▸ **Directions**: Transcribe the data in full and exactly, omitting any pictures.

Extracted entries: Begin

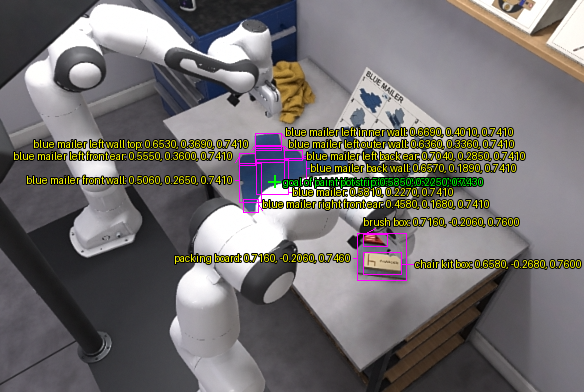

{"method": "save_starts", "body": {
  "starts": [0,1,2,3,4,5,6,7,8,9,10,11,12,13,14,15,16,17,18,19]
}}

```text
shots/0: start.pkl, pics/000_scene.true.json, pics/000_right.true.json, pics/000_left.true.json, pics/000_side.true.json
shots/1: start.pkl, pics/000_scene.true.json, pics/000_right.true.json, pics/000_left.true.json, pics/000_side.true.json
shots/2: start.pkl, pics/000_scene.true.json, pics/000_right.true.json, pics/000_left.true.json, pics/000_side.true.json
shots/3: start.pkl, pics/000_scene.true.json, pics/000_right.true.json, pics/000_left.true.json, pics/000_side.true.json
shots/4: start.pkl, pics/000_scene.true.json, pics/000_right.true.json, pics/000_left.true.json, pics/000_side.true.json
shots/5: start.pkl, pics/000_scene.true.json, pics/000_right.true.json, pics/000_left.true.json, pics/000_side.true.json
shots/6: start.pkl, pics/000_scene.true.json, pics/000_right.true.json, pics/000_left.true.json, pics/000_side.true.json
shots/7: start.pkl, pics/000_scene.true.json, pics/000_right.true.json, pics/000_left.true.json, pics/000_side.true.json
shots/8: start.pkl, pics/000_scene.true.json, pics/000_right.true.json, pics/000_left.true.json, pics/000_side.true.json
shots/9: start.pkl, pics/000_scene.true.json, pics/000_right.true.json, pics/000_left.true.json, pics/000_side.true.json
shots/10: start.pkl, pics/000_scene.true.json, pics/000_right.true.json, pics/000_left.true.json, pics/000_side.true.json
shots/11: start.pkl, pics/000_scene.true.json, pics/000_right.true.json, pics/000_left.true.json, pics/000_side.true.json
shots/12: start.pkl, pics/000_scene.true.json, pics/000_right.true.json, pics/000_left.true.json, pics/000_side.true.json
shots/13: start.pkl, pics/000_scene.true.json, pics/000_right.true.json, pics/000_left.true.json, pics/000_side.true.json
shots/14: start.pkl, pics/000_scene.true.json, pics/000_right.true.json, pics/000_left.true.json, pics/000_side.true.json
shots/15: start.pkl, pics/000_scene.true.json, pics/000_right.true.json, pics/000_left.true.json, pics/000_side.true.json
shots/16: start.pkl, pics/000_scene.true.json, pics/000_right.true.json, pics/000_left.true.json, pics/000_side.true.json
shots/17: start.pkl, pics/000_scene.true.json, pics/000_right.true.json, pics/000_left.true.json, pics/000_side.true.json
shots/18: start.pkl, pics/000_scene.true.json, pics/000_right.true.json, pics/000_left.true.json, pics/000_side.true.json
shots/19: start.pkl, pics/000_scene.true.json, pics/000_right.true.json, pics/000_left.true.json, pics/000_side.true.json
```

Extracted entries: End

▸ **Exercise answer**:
{"method": "save_starts", "body": {
  "starts": [0,1,2,3,4,5,6,7,8,9,10,11,12,13,14,15,16,17,18,19]
}}

```text
shots/0: start.pkl, pics/000_scene.true.json, pics/000_right.true.json, pics/000_left.true.json, pics/000_side.true.json
shots/1: start.pkl, pics/000_scene.true.json, pics/000_right.true.json, pics/000_left.true.json, pics/000_side.true.json
shots/2: start.pkl, pics/000_scene.true.json, pics/000_right.true.json, pics/000_left.true.json, pics/000_side.true.json
shots/3: start.pkl, pics/000_scene.true.json, pics/000_right.true.json, pics/000_left.true.json, pics/000_side.true.json
shots/4: start.pkl, pics/000_scene.true.json, pics/000_right.true.json, pics/000_left.true.json, pics/000_side.true.json
shots/5: start.pkl, pics/000_scene.true.json, pics/000_right.true.json, pics/000_left.true.json, pics/000_side.true.json
shots/6: start.pkl, pics/000_scene.true.json, pics/000_right.true.json, pics/000_left.true.json, pics/000_side.true.json
shots/7: start.pkl, pics/000_scene.true.json, pics/000_right.true.json, pics/000_left.true.json, pics/000_side.true.json
shots/8: start.pkl, pics/000_scene.true.json, pics/000_right.true.json, pics/000_left.true.json, pics/000_side.true.json
shots/9: start.pkl, pics/000_scene.true.json, pics/000_right.true.json, pics/000_left.true.json, pics/000_side.true.json
shots/10: start.pkl, pics/000_scene.true.json, pics/000_right.true.json, pics/000_left.true.json, pics/000_side.true.json
shots/11: start.pkl, pics/000_scene.true.json, pics/000_right.true.json, pics/000_left.true.json, pics/000_side.true.json
shots/12: start.pkl, pics/000_scene.true.json, pics/000_right.true.json, pics/000_left.true.json, pics/000_side.true.json
shots/13: start.pkl, pics/000_scene.true.json, pics/000_right.true.json, pics/000_left.true.json, pics/000_side.true.json
shots/14: start.pkl, pics/000_scene.true.json, pics/000_right.true.json, pics/000_left.true.json, pics/000_side.true.json
shots/15: start.pkl, pics/000_scene.true.json, pics/000_right.true.json, pics/000_left.true.json, pics/000_side.true.json
shots/16: start.pkl, pics/000_scene.true.json, pics/000_right.true.json, pics/000_left.true.json, pics/000_side.true.json
shots/17: start.pkl, pics/000_scene.true.json, pics/000_right.true.json, pics/000_left.true.json, pics/000_side.true.json
shots/18: start.pkl, pics/000_scene.true.json, pics/000_right.true.json, pics/000_left.true.json, pics/000_side.true.json
shots/19: start.pkl, pics/000_scene.true.json, pics/000_right.true.json, pics/000_left.true.json, pics/000_side.true.json
```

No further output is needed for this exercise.